Thomas Keneally on climate loss: Midwinter Sydney days reach 24°C, and I dream of glacial mornings

In the bush town where I started school, the dairy farmer’s kids had chilblains in winter. The chilblains are gone now.

By Thomas Keneally

In my far-off childhood, Australians were in part still misplaced Europeans who sometimes found it hard to adjust to the mysteries of season and topography and climate. Our view on what all that should be was still based on European film, art and literature. I miss the pre-global warming winter, which provided just enough variable light and cold to give us an inkling of what Keats meant by “seasons of mist and mellow fruitfulness”.

In trips to Britain and Ireland, I found the great foggy overcast which my Cork forebears and sisters shared with the English was somehow familiar and welcome to the soul. Australians aren’t meant to say this, but an old Australian like me must admit it: sometimes, Mother Earth, we get wearied or even a little gorged by blatant Sydney summer days, and dream of subtle mornings when the 9am temperature is a glacial 16°C, and we can put on our puffer jackets and warn our children of hypothermia.

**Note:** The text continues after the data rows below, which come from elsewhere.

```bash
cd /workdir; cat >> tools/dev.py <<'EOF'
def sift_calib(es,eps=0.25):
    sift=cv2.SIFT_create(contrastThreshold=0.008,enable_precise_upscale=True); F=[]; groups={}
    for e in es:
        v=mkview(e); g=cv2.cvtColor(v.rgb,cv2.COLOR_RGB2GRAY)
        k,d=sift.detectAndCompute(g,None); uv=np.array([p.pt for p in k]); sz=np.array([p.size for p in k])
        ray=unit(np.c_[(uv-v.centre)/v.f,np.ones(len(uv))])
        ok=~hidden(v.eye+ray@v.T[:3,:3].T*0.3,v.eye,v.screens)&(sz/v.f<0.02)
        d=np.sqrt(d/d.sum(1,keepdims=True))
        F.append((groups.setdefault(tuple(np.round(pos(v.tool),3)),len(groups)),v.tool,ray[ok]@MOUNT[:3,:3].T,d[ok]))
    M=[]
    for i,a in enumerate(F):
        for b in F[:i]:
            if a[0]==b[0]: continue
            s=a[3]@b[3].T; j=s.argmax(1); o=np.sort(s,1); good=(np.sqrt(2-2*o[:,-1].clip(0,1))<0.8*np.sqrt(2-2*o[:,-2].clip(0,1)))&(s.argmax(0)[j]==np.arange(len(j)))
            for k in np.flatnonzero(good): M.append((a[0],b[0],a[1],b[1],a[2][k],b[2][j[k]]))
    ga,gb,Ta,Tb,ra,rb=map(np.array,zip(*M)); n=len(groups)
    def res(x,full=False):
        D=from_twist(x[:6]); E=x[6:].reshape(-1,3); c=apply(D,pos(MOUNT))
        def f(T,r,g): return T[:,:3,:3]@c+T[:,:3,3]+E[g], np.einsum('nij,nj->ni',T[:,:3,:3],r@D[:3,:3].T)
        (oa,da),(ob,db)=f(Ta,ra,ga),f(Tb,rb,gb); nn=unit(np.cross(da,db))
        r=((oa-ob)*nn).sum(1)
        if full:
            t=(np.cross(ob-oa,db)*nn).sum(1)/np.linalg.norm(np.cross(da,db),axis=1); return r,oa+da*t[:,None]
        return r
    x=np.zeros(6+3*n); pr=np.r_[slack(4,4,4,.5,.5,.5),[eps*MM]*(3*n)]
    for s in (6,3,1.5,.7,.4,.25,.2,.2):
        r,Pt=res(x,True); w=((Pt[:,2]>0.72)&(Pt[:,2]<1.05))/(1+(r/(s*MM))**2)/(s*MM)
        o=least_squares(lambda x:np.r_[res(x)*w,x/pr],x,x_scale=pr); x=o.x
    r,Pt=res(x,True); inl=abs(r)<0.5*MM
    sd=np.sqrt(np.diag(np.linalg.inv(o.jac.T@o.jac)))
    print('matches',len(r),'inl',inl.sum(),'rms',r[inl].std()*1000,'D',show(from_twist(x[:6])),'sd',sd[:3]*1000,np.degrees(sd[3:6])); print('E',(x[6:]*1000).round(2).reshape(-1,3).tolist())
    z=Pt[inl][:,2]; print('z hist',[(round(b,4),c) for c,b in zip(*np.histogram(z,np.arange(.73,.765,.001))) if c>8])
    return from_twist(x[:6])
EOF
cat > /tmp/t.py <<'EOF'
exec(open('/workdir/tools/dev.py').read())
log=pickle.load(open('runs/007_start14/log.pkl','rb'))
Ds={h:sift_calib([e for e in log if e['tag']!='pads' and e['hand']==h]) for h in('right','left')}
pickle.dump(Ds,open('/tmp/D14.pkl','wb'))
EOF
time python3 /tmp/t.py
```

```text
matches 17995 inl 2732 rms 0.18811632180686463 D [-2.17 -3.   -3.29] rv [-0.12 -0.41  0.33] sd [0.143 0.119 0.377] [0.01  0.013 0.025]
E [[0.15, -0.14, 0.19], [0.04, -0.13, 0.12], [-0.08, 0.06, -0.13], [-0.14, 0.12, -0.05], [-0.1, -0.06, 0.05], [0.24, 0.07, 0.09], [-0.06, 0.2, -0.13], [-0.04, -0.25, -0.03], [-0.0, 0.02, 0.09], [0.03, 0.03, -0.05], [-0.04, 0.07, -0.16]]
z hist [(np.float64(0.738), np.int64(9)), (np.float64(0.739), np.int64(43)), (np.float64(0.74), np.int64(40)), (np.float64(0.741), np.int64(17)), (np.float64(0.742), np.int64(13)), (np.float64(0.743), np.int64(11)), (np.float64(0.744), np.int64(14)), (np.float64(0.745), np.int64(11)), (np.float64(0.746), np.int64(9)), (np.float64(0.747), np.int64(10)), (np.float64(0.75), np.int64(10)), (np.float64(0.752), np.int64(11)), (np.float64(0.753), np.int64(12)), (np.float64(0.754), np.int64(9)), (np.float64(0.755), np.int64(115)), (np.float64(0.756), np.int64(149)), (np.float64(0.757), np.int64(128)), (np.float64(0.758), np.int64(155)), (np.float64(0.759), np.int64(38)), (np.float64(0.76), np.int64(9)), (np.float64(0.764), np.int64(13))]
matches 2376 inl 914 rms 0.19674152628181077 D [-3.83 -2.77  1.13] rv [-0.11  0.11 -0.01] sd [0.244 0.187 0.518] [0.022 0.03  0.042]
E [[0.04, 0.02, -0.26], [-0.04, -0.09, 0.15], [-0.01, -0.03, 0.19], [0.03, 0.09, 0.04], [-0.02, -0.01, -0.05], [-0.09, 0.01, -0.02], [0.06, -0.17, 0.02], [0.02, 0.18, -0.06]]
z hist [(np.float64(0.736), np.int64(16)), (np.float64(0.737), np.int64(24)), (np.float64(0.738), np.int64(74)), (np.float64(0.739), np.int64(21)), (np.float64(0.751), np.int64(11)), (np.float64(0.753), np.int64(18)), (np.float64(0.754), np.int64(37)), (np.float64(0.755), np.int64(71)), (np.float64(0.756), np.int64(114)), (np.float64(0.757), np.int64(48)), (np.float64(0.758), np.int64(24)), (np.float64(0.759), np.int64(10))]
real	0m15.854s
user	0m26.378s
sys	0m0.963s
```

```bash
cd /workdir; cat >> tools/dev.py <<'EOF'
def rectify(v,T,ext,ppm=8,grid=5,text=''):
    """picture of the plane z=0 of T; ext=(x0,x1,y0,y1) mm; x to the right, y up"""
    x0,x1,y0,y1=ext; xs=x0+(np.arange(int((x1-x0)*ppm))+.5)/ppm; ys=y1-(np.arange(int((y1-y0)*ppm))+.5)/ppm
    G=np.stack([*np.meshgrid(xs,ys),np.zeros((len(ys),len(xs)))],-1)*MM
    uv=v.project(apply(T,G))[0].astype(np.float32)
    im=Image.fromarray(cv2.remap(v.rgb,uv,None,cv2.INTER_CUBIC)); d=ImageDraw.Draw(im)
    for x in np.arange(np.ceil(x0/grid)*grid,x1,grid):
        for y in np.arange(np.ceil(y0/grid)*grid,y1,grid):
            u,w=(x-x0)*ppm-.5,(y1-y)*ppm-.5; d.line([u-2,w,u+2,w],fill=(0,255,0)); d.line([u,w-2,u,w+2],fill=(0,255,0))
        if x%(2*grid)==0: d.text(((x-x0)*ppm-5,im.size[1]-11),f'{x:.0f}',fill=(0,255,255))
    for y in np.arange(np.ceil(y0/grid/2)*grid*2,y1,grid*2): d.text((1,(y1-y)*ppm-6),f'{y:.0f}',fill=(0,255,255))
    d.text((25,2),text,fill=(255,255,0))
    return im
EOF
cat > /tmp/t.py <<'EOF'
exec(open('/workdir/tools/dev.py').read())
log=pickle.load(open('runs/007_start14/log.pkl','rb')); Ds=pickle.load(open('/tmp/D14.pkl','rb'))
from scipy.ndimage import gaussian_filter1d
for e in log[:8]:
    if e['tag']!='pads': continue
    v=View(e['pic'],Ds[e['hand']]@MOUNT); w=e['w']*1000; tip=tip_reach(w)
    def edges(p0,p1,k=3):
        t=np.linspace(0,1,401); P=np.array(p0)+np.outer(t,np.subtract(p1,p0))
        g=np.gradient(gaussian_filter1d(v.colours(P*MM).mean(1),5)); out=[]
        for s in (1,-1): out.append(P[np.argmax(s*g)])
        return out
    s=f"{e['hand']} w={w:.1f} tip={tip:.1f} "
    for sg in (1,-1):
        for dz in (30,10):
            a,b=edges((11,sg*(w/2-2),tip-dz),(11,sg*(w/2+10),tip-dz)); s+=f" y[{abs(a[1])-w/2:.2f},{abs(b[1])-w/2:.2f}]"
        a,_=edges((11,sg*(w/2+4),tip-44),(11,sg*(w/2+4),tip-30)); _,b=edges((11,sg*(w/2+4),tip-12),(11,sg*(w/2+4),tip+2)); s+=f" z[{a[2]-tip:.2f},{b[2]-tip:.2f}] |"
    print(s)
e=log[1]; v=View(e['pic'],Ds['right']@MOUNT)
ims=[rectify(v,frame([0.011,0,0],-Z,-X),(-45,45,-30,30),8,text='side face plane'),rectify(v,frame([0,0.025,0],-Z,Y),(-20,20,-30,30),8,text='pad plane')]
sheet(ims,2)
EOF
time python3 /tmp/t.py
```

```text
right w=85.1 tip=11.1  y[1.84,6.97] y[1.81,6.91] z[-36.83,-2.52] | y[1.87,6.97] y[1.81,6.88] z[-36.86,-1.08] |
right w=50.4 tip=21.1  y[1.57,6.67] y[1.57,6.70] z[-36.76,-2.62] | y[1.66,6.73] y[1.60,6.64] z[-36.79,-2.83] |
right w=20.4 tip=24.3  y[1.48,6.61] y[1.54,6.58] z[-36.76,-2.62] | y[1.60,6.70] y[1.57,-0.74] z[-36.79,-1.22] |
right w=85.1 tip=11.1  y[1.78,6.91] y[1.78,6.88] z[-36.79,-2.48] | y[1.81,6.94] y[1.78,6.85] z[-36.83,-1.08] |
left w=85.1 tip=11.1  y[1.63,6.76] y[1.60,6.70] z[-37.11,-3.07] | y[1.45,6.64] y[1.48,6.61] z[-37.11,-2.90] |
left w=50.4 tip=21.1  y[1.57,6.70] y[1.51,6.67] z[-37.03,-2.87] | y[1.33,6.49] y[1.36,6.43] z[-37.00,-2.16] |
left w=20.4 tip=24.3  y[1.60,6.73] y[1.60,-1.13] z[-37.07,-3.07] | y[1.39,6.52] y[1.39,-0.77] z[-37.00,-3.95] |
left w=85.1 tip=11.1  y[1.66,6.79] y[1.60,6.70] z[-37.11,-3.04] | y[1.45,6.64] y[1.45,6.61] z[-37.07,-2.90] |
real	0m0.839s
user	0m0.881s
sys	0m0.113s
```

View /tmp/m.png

In Australia’s extensive Alps – the ones Europeans know bugger all about – it was once easy to ski from Perisher to Charlotte Pass in New South Wales, through vivid snow gums and ground that seems to beg for fir or aspens. But pine-less! Because the Australian landscape never misses an opportunity to remind you, “You’re not in some low-rent version of Europe. You’re in bloody Australia, mate!”

[see also: Richard Flanagan on climate loss: Tasmanian tigers are lost to us now – and the rainforests they roamed could go the same way]

The problem being that now midwinter days in Sydney can reach 23-24°C. Much nuance, much moderation is gone. Old sods my age swim kilometres in the open sea from Shelly to Manly beach on such days, and others walk their ten kilometres in shirtsleeves and a bright morning. Greeting each other in this Amalfi Coast weather, we say, “We’ll pay for this come the summer”. And we do.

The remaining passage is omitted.